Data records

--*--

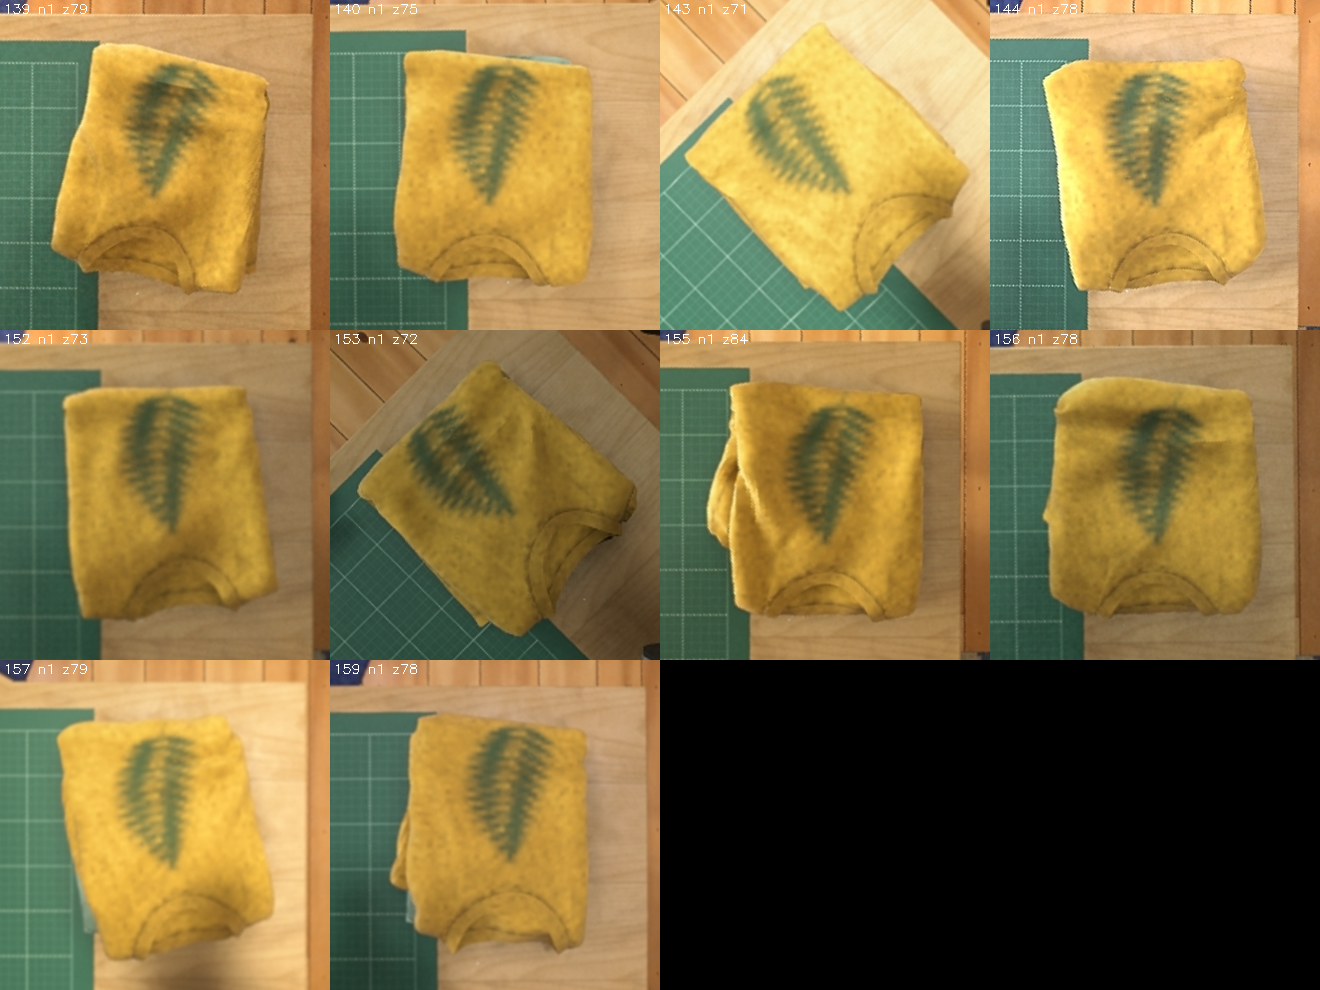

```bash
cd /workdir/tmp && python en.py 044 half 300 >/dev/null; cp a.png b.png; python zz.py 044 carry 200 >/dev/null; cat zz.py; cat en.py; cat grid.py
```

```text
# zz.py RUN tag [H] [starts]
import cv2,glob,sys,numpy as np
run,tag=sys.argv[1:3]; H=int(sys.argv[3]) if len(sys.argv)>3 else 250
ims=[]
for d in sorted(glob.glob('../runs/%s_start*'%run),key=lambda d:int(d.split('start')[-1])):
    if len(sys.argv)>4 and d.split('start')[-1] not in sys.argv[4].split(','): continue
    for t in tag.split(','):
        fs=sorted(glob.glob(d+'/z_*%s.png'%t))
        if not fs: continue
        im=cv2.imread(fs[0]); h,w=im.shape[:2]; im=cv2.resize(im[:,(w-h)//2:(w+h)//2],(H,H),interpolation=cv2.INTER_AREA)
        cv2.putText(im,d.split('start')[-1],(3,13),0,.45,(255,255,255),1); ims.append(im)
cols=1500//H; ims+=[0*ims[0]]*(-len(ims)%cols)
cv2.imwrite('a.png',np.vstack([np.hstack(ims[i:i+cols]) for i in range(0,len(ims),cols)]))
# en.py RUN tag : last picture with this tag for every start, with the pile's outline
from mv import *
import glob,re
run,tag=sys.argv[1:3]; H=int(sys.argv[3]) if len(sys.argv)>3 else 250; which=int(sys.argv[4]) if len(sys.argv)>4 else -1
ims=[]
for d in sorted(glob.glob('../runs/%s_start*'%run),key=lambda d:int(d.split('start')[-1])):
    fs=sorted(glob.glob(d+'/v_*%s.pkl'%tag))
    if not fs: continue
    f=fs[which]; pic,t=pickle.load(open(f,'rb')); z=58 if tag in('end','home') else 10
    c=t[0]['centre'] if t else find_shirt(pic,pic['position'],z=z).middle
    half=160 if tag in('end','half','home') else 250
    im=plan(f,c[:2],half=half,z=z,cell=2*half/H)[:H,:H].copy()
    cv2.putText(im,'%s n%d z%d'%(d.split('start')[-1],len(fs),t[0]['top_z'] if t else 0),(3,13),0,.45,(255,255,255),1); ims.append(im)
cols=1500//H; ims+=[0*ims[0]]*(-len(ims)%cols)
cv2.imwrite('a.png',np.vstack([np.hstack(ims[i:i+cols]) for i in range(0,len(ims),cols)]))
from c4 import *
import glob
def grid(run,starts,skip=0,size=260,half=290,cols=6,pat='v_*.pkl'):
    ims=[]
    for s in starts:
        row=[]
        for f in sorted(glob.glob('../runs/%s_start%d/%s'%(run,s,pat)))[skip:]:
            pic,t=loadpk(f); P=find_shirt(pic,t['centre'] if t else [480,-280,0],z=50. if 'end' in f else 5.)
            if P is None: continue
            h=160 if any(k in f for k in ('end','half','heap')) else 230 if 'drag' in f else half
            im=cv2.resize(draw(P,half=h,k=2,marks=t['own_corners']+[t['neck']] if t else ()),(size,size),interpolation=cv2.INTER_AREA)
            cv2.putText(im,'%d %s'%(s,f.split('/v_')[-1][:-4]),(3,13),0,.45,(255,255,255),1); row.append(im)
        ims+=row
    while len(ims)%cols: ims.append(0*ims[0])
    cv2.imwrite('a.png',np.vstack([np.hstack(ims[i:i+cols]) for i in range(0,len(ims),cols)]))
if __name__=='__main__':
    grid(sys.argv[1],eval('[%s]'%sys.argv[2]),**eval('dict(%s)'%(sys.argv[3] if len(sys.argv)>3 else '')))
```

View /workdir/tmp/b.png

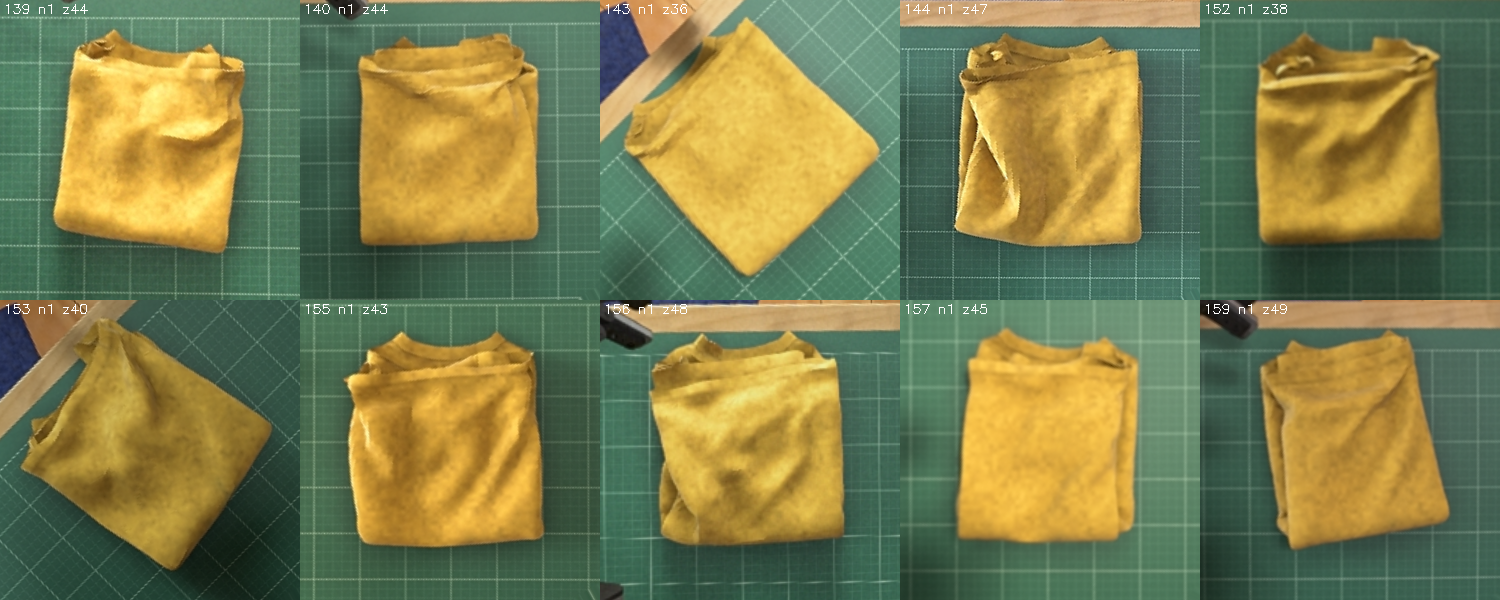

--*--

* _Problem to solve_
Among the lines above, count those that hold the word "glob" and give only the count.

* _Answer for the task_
8